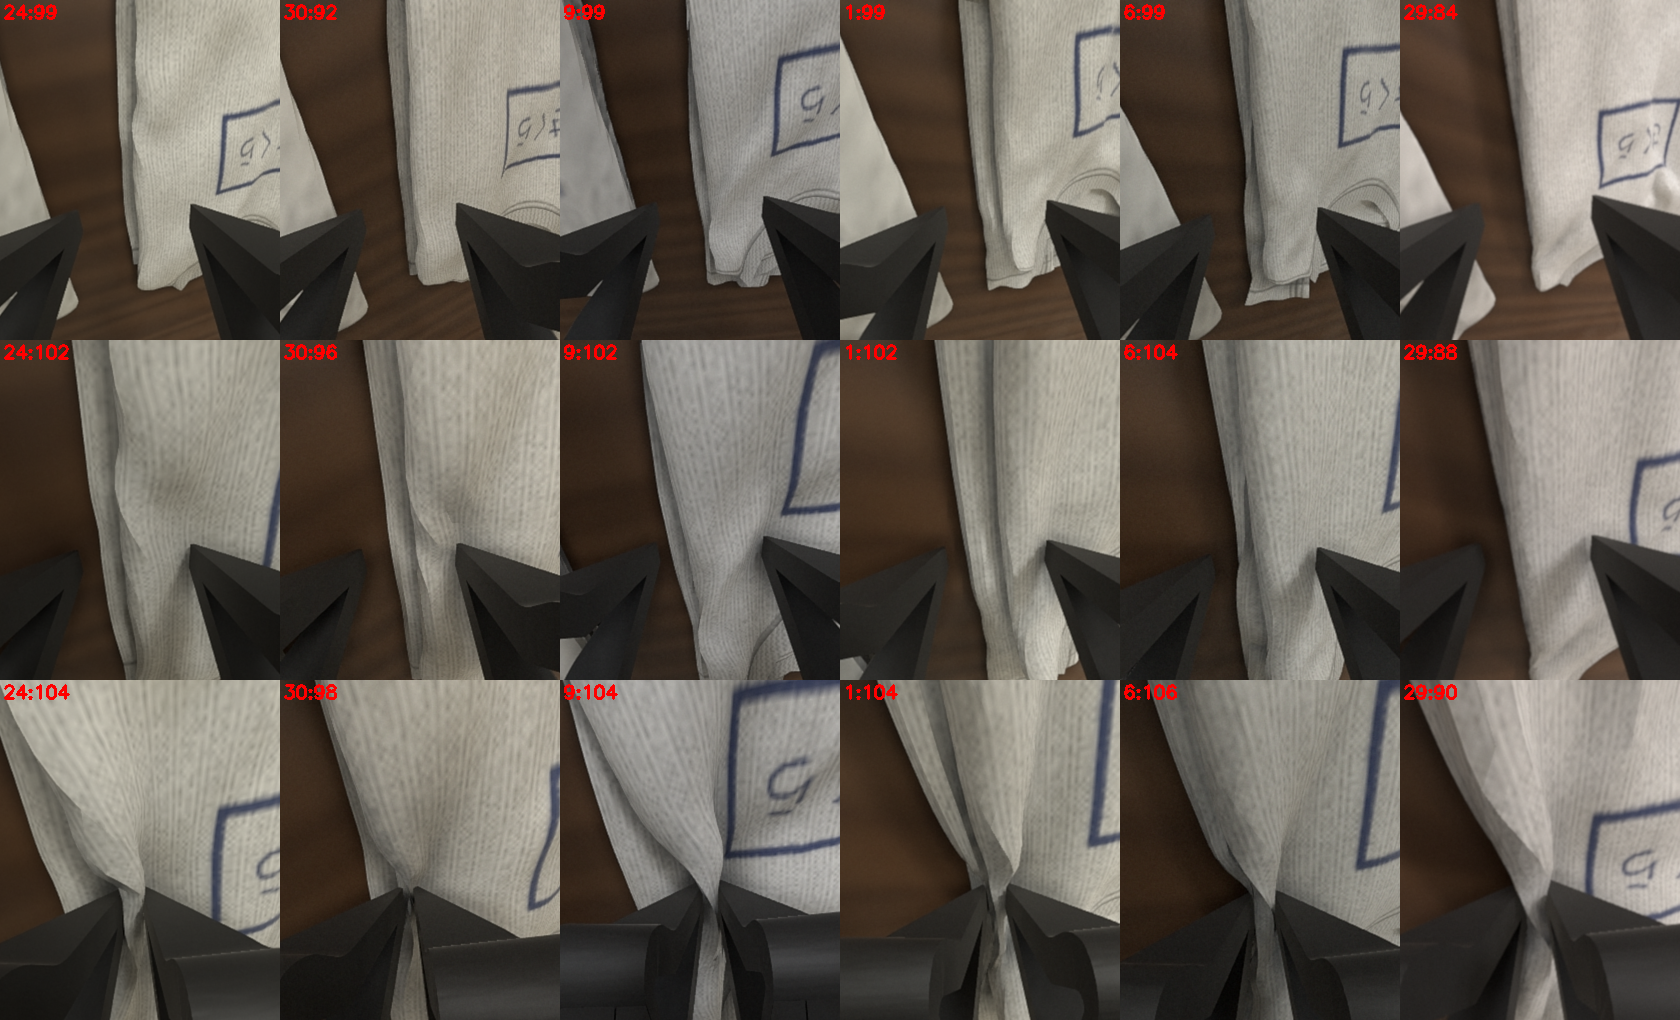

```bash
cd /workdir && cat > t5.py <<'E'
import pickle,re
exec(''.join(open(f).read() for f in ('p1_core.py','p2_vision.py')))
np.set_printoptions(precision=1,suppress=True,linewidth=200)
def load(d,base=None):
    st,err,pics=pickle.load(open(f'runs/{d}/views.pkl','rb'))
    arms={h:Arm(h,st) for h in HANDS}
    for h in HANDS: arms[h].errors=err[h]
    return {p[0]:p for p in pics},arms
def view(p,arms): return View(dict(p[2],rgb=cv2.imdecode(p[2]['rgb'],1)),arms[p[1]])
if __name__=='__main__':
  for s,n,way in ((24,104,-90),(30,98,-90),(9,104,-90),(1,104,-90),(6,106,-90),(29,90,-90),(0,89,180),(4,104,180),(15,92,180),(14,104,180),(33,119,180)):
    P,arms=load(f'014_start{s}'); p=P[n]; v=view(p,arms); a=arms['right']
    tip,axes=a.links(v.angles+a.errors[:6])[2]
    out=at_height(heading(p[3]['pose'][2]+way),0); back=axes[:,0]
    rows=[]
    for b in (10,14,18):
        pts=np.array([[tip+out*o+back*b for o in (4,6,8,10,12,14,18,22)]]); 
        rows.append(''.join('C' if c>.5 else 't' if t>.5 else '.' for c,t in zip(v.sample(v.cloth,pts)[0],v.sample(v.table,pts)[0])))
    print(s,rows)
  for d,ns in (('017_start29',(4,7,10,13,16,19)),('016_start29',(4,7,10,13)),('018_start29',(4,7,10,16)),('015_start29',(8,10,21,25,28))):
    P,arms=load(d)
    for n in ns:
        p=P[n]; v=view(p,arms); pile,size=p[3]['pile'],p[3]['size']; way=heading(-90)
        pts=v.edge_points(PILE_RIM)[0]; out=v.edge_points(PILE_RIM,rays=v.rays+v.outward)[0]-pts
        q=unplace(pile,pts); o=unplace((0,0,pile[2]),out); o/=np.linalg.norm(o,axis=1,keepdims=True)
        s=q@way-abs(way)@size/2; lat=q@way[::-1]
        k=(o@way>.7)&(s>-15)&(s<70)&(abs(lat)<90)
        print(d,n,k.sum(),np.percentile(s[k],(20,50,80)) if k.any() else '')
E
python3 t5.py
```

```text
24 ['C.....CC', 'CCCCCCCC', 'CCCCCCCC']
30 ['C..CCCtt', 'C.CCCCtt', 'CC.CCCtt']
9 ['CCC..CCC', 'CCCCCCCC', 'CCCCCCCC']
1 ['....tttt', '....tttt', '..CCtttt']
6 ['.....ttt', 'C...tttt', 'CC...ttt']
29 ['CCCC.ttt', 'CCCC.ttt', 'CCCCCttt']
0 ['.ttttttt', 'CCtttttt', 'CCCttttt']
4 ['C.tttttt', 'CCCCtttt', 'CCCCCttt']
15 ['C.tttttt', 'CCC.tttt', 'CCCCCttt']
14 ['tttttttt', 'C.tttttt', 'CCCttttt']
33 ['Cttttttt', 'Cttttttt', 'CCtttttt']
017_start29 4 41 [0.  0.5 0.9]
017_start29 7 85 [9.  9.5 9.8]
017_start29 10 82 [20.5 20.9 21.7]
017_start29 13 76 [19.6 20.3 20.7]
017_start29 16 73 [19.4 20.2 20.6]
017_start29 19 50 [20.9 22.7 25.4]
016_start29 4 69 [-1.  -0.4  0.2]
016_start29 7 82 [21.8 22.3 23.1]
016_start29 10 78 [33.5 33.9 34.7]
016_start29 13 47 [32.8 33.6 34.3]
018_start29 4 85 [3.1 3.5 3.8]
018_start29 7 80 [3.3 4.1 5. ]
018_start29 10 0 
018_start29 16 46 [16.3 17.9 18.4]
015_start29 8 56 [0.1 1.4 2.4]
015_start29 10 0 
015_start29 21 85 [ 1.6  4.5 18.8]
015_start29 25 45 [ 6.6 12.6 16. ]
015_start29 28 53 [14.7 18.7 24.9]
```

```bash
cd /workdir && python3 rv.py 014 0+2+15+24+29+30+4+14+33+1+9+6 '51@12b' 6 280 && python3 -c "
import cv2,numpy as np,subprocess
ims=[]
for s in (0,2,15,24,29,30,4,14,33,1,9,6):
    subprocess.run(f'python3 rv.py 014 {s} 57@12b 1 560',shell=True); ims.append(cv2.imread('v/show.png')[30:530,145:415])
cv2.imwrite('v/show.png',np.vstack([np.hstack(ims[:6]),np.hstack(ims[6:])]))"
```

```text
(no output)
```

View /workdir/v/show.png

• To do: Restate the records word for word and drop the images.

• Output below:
```bash
cd /workdir && cat > t5.py <<'E'
import pickle,re
exec(''.join(open(f).read() for f in ('p1_core.py','p2_vision.py')))
np.set_printoptions(precision=1,suppress=True,linewidth=200)
def load(d,base=None):
    st,err,pics=pickle.load(open(f'runs/{d}/views.pkl','rb'))
    arms={h:Arm(h,st) for h in HANDS}
    for h in HANDS: arms[h].errors=err[h]
    return {p[0]:p for p in pics},arms
def view(p,arms): return View(dict(p[2],rgb=cv2.imdecode(p[2]['rgb'],1)),arms[p[1]])
if __name__=='__main__':
  for s,n,way in ((24,104,-90),(30,98,-90),(9,104,-90),(1,104,-90),(6,106,-90),(29,90,-90),(0,89,180),(4,104,180),(15,92,180),(14,104,180),(33,119,180)):
    P,arms=load(f'014_start{s}'); p=P[n]; v=view(p,arms); a=arms['right']
    tip,axes=a.links(v.angles+a.errors[:6])[2]
    out=at_height(heading(p[3]['pose'][2]+way),0); back=axes[:,0]
    rows=[]
    for b in (10,14,18):
        pts=np.array([[tip+out*o+back*b for o in (4,6,8,10,12,14,18,22)]]); 
        rows.append(''.join('C' if c>.5 else 't' if t>.5 else '.' for c,t in zip(v.sample(v.cloth,pts)[0],v.sample(v.table,pts)[0])))
    print(s,rows)
  for d,ns in (('017_start29',(4,7,10,13,16,19)),('016_start29',(4,7,10,13)),('018_start29',(4,7,10,16)),('015_start29',(8,10,21,25,28))):
    P,arms=load(d)
    for n in ns:
        p=P[n]; v=view(p,arms); pile,size=p[3]['pile'],p[3]['size']; way=heading(-90)
        pts=v.edge_points(PILE_RIM)[0]; out=v.edge_points(PILE_RIM,rays=v.rays+v.outward)[0]-pts
        q=unplace(pile,pts); o=unplace((0,0,pile[2]),out); o/=np.linalg.norm(o,axis=1,keepdims=True)
        s=q@way-abs(way)@size/2; lat=q@way[::-1]
        k=(o@way>.7)&(s>-15)&(s<70)&(abs(lat)<90)
        print(d,n,k.sum(),np.percentile(s[k],(20,50,80)) if k.any() else '')
E
python3 t5.py
```

```text
24 ['C.....CC', 'CCCCCCCC', 'CCCCCCCC']
30 ['C..CCCtt', 'C.CCCCtt', 'CC.CCCtt']
9 ['CCC..CCC', 'CCCCCCCC', 'CCCCCCCC']
1 ['....tttt', '....tttt', '..CCtttt']
6 ['.....ttt', 'C...tttt', 'CC...ttt']
29 ['CCCC.ttt', 'CCCC.ttt', 'CCCCCttt']
0 ['.ttttttt', 'CCtttttt', 'CCCttttt']
4 ['C.tttttt', 'CCCCtttt', 'CCCCCttt']
15 ['C.tttttt', 'CCC.tttt', 'CCCCCttt']
14 ['tttttttt', 'C.tttttt', 'CCCttttt']
33 ['Cttttttt', 'Cttttttt', 'CCtttttt']
017_start29 4 41 [0.  0.5 0.9]
017_start29 7 85 [9.  9.5 9.8]
017_start29 10 82 [20.5 20.9 21.7]
017_start29 13 76 [19.6 20.3 20.7]
017_start29 16 73 [19.4 20.2 20.6]
017_start29 19 50 [20.9 22.7 25.4]
016_start29 4 69 [-1.  -0.4  0.2]
016_start29 7 82 [21.8 22.3 23.1]
016_start29 10 78 [33.5 33.9 34.7]
016_start29 13 47 [32.8 33.6 34.3]
018_start29 4 85 [3.1 3.5 3.8]
018_start29 7 80 [3.3 4.1 5. ]
018_start29 10 0 
018_start29 16 46 [16.3 17.9 18.4]
015_start29 8 56 [0.1 1.4 2.4]
015_start29 10 0 
015_start29 21 85 [ 1.6  4.5 18.8]
015_start29 25 45 [ 6.6 12.6 16. ]
015_start29 28 53 [14.7 18.7 24.9]
```

```bash
cd /workdir && python3 rv.py 014 0+2+15+24+29+30+4+14+33+1+9+6 '51@12b' 6 280 && python3 -c "
import cv2,numpy as np,subprocess
ims=[]
for s in (0,2,15,24,29,30,4,14,33,1,9,6):
    subprocess.run(f'python3 rv.py 014 {s} 57@12b 1 560',shell=True); ims.append(cv2.imread('v/show.png')[30:530,145:415])
cv2.imwrite('v/show.png',np.vstack([np.hstack(ims[:6]),np.hstack(ims[6:])]))"
```

```text
(no output)
```

View /workdir/v/show.png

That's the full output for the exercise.